Reproducible Example

import pandas as pd, numpy as np
data = pd.DataFrame({
    "uints": np.random.randint(10000, size=300000, dtype=np.uint64),
    "ints": np.random.randint(10000, size=300000, dtype=np.int64),
})

%timeit data["ints"].isin([1, 2]) # 3ms
%timeit data["ints"].isin(np.array([1, 2], dtype=np.int64)) # 3ms
%timeit data["ints"].isin(np.array([1, 2], dtype=np.uint64)) # 5ms
%timeit data["ints"].isin([np.int64(1), np.int64(2)]) # 3ms
%timeit data["ints"].isin([np.uint64(1), np.uint64(2)]) # 5ms

%timeit data["uints"].isin([1, 2]) # 14ms (!)
%timeit data["uints"].isin(np.array([1, 2], dtype=np.int64)) # 5ms
%timeit data["uints"].isin(np.array([1, 2], dtype=np.uint64)) # 3ms
%timeit data["uints"].isin([np.int64(1), np.int64(2)])  # 17ms (!)
%timeit data["uints"].isin([np.uint64(1), np.uint64(2)]) # 17ms (!)
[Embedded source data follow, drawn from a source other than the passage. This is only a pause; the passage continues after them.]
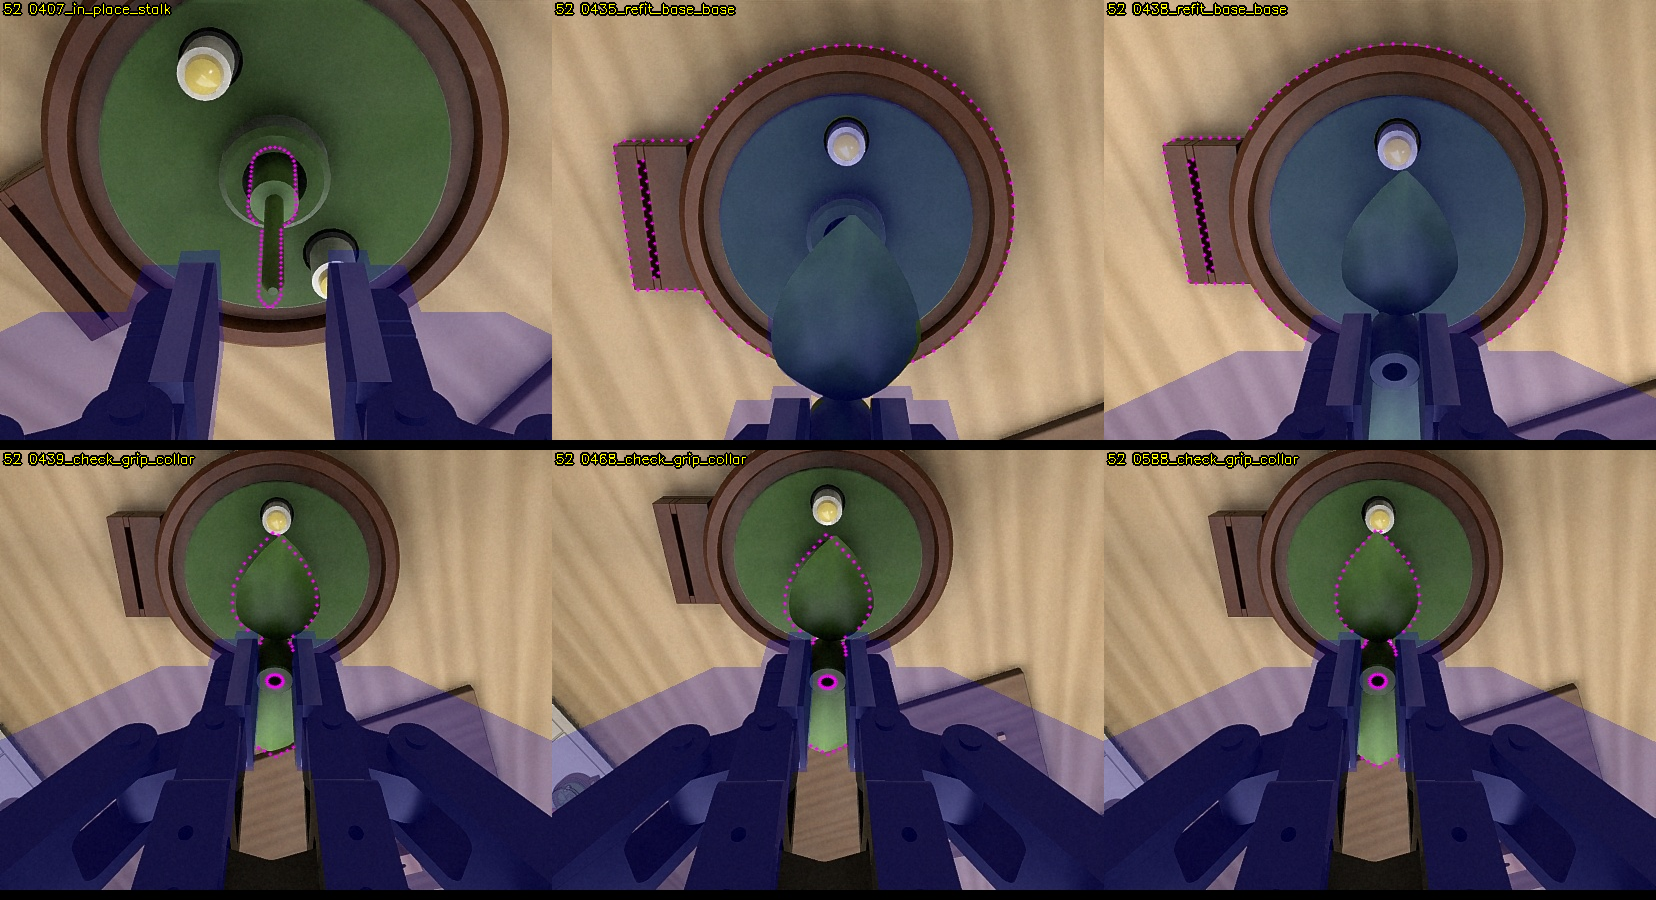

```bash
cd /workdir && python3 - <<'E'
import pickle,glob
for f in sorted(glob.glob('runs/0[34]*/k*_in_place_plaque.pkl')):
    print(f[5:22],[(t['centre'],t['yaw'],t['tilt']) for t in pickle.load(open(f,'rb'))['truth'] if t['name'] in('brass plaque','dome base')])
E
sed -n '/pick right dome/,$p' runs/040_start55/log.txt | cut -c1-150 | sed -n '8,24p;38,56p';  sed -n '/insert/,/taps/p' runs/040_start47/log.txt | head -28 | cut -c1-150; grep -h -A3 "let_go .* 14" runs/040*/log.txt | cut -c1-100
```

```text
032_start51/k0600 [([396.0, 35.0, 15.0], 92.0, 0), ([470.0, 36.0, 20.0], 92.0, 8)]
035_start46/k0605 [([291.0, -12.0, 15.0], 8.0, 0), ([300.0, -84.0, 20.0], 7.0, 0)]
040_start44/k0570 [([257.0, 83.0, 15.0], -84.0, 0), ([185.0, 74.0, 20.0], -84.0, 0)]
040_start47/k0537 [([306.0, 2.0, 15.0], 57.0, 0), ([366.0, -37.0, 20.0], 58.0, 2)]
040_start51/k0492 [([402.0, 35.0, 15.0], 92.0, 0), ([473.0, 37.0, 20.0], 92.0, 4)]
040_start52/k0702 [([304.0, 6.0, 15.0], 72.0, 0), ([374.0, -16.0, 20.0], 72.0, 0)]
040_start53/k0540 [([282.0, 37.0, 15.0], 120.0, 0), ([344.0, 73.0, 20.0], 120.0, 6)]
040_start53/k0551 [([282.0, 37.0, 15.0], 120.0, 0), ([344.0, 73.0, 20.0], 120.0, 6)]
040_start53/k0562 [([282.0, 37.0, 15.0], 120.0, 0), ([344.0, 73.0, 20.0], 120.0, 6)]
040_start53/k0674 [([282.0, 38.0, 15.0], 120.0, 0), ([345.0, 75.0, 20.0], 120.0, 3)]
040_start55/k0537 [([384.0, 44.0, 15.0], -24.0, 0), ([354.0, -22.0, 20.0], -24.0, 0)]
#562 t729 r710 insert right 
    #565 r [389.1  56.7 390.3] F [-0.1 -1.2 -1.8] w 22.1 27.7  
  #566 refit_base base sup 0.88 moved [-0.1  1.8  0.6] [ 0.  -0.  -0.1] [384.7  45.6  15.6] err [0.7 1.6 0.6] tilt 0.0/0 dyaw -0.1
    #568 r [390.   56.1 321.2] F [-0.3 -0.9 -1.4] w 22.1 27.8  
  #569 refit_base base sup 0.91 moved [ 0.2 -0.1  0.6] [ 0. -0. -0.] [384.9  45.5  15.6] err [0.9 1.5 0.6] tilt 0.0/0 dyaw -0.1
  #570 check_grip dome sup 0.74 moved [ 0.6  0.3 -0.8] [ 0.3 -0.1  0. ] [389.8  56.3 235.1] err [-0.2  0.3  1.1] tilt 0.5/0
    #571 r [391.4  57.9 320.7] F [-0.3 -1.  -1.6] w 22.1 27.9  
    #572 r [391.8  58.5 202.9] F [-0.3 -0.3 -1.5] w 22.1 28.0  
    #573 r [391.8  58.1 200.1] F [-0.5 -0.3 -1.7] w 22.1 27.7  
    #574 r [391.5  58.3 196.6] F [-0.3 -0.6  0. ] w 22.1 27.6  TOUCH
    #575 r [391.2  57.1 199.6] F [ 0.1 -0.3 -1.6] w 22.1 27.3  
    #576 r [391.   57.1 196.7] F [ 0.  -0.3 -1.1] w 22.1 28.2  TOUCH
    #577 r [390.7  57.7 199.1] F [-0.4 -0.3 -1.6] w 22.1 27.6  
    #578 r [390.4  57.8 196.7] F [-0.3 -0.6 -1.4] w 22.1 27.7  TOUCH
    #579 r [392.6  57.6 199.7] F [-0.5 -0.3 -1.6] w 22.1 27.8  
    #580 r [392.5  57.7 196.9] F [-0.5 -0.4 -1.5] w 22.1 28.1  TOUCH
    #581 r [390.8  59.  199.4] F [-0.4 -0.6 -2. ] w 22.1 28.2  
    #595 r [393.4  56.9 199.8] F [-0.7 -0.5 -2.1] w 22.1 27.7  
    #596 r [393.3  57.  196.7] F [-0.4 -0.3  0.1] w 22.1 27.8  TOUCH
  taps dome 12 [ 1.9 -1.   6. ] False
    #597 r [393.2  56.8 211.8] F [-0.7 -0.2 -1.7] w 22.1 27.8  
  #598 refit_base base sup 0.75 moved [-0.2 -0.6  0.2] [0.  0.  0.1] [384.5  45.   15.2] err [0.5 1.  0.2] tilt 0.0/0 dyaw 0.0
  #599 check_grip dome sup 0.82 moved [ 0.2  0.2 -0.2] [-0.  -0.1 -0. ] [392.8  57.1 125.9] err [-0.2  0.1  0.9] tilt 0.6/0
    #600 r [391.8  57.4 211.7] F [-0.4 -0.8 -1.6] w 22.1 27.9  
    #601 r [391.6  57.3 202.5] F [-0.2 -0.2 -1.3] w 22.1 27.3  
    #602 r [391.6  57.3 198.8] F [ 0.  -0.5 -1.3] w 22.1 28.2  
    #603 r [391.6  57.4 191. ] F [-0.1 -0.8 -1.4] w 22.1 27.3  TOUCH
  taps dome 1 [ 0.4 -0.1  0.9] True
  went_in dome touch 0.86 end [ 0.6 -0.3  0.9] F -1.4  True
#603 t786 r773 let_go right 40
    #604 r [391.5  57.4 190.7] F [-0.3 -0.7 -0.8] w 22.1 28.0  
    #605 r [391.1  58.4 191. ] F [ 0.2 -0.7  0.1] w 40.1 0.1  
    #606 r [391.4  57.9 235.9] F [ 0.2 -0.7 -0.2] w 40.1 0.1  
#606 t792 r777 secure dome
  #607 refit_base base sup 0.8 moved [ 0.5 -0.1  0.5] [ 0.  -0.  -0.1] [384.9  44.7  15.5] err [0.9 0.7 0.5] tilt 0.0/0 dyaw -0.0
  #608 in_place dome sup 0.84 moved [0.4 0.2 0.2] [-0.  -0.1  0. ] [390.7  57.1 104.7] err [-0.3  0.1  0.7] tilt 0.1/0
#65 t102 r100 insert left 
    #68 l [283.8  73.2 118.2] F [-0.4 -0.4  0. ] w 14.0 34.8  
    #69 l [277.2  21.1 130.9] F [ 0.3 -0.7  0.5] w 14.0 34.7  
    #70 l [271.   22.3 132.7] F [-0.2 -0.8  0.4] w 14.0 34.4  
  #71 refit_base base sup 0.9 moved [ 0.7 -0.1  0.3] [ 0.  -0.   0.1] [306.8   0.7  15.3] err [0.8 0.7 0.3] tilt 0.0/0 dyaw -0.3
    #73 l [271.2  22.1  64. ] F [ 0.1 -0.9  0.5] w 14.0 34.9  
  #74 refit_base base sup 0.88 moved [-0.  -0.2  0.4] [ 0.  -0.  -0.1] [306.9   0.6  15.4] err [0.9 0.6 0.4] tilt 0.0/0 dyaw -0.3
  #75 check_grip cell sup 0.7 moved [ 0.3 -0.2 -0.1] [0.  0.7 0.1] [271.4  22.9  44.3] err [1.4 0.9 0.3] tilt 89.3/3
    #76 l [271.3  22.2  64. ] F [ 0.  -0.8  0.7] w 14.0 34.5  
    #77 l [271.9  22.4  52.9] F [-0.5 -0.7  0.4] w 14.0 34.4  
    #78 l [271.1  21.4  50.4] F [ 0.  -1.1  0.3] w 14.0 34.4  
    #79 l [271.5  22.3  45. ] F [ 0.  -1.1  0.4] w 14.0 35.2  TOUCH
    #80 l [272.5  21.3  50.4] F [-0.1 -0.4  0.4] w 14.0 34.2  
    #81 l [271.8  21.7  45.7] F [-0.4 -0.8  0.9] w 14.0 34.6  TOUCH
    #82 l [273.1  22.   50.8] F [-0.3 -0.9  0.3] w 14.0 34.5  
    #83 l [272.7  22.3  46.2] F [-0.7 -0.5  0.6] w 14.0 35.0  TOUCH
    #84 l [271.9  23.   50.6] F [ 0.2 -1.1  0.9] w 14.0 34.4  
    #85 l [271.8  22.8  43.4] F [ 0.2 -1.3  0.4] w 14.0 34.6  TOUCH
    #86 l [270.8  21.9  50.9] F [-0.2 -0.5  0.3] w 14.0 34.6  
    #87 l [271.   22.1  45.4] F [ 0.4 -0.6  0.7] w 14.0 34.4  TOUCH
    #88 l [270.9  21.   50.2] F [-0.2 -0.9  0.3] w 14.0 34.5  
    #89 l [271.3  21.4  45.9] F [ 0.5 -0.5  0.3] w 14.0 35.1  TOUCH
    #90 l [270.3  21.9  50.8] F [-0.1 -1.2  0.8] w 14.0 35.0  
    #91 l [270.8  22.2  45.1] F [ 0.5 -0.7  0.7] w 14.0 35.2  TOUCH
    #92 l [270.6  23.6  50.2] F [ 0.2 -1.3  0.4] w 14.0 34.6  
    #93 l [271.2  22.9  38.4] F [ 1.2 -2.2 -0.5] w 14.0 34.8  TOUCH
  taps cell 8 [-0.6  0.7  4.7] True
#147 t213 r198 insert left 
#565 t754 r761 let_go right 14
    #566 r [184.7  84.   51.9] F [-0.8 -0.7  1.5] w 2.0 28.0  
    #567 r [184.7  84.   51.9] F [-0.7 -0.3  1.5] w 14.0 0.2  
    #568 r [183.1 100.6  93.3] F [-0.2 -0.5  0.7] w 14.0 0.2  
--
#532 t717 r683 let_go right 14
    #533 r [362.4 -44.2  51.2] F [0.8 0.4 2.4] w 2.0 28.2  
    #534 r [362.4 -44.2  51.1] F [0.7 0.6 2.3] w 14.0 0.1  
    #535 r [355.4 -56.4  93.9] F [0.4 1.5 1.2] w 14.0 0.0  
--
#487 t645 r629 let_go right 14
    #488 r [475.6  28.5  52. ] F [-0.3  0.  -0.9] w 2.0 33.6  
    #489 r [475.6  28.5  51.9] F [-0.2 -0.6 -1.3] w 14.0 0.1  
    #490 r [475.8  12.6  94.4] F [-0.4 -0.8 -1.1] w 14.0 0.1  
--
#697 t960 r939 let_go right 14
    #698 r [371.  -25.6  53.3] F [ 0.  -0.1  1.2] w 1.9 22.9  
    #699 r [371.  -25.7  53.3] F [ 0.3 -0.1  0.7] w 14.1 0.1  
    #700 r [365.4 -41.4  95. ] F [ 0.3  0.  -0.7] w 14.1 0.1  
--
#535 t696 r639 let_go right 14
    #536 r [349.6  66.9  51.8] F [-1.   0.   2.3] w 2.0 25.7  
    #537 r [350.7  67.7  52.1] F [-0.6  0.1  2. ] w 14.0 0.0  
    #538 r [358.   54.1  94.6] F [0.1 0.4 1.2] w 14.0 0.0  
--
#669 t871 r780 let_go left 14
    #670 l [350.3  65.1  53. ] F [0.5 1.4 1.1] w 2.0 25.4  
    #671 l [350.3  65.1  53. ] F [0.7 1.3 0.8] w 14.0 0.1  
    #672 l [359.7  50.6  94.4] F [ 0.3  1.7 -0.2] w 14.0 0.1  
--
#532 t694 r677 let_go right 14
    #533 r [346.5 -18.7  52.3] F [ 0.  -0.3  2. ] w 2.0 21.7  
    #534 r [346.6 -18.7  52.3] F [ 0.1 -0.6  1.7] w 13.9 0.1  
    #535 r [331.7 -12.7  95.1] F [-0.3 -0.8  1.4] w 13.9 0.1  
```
The last line, with older numpy==1.26.4 (last version <2.0), is even worse: ~200ms.

Installed Versions

INSTALLED VERSIONS

commit : 0691c5c
python : 3.10.12
python-bits : 64
OS : Linux
OS-release : 6.5.0-27-generic
Version : #28~22.04.1-Ubuntu SMP PREEMPT_DYNAMIC Fri Mar 15 10:51:06 UTC 2
machine : x86_64
processor : x86_64
byteorder : little
LC_ALL : None
LANG : en_US.UTF-8
LOCALE : en_US.UTF-8

pandas : 2.2.3
numpy : 2.1.2

Prior Performance

With pandas 1.4.4 and numpy 1.26.4, all the benchmarks above show 3-5ms (3ms on signedness match, 5ms on signedness mismatch). So despite updating numpy mitigating the worst 200ms regression, this still looks like a 5x performance regression on pandas side since 1.4.4.

I'm guessing the regression could be related to PR #46693 , which happened on the 1.5.0 release.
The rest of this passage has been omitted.